Two years after its introduction as “a new way of doing business” and the “future of subsea,” the Subsea Connect portfolio of applications and processes has provided Baker Hughes with serious traction in reshaping the subsea market, the company said during a recent webinar.
“If you look at some of the enablers that go into getting an oil field up and running, sometimes it’s that cost of capital that makes it very hard even though you know you can do something that is economical,” said Barbara Thompson, early engagement delivery manager for North and Latin America, during Baker Hughes’ Digital Coffee Break last week.
Though the industry is riding tailwinds in reducing breakeven costs for subsea development, Baker Hughes has focused on the applications and processes that influence 80% of subsea project development costs and value drivers.
“We want lower breakeven costs and have payback in five years or less. That’s the goal we’re aiming for so we can match some of the other parts of the world,” she said. “We’re not the largest part of the oil and gas segment, but we’re still very significant.”
The outcome-based approach integrates planning and risk management, new modular deepwater technology, innovative partnerships and digital tools to improve project economics and certainty. The connected series of technology enables Baker Hughes to better configure projects from concept to commission and from reservoir to topsides.
“The most significant changes have come from deepwater offshore because we’re increasing standardization, simplifying how we do a project and the technical designs, and we’re improving our supply chain. By having more standardized products, our supply chain is much easier to understand, introduce and maintain,” she said.
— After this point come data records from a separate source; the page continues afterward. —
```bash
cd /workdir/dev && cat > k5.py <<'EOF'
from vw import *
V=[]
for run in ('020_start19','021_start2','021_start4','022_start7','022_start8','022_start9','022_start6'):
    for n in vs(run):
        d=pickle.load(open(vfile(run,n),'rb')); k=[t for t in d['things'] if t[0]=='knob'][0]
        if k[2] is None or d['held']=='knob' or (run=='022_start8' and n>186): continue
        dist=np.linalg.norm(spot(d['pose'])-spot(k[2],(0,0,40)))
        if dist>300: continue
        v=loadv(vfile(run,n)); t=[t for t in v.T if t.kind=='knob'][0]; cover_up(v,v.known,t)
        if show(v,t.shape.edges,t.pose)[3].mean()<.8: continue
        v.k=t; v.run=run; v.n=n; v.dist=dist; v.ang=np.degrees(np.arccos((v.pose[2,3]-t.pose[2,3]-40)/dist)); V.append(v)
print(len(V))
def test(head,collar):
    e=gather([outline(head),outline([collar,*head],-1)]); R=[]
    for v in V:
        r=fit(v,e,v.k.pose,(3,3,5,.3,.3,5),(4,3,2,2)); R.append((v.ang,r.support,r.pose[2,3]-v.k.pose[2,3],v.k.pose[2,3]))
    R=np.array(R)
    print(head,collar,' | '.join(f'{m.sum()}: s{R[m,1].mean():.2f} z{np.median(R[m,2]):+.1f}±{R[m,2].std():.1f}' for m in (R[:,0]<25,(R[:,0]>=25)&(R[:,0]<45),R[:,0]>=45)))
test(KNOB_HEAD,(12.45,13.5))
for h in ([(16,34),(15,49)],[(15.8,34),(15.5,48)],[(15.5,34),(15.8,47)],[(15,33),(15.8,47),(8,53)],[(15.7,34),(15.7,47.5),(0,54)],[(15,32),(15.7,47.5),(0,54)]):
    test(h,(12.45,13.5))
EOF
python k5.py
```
Thompson said reducing the economic development point by 30% for unsanctioned subsea projects with a breakeven between $10 a barrel (bbl) and $50/bbl, would unlock 16 billion barrels of reserves.
“That’s a significant number and by knowing that we can do this, we can keep extending the oil and gas projects of the future and keep this industry and all of our customers viable,” she said.
The application of the new approach has provided results in the North Sea offshore U.K., and has secured several contracts with Equinor in Norway.
In the North Sea, Subsea Connect transformed an uneconomic asset that had been stalled since 2015. For the case study, the company administered an independent assessment at the concept stage using Project Connect, which helps develop targeted project outcomes to optimize execution.
“Typically, a project will have a very structured and choppy method. We want to engineer the outcome from the beginning by looking at all the technology we have but also introducing partnerships and commercial models that might be enablers that may not have been there before.”
The analysis allowed Baker Hughes to exceed its 30% target and achieved a 50% reduction in capex—which improved the net present value by 200%—through the use of the technology. Another impacted economic includes a 65% improvement in IRR, and the company was able to reduce the breakeven from $30/bbl to $15/bbl for the undisclosed operator.
“This project transformed our thoughts about how we can impact the subsea oil and gas business,” Thompson said.
Another offshore project using the Subsea Connect model is Siccar Point Energy’s Cambo field asset located offshore Shetland Islands, which follows the same protocol as the North Sea case study.
“We integrated from the beginning with our services on the reservoir and our SURF [subsea umbilicals, risers and flowlines] installer, then we put together what we knew on the subsea system,” Thompson said. “They were very happy because we engaged them from the beginning, found a way to help enable the project commercially, and we provided equipment that overall lowered the cost of development.”
Baker Hughes has also impacted the topside footprint with over 1,400 unit upgrades globally, Thompson said. This included gas turbines, centrifugal and reciprocating compressors, steam turbines, control panels and FCC hot gas expanders.
“With all of these we have extended their life, improved their availability and uptime, reduced emissions and reduced the controls that we’re required on actual intervention by people so that it can be all remote operations,” she said.
“By looking very comprehensively at a project all the way from the reservoir, through the subsea development and to the topsides, we have a new way of doing business.”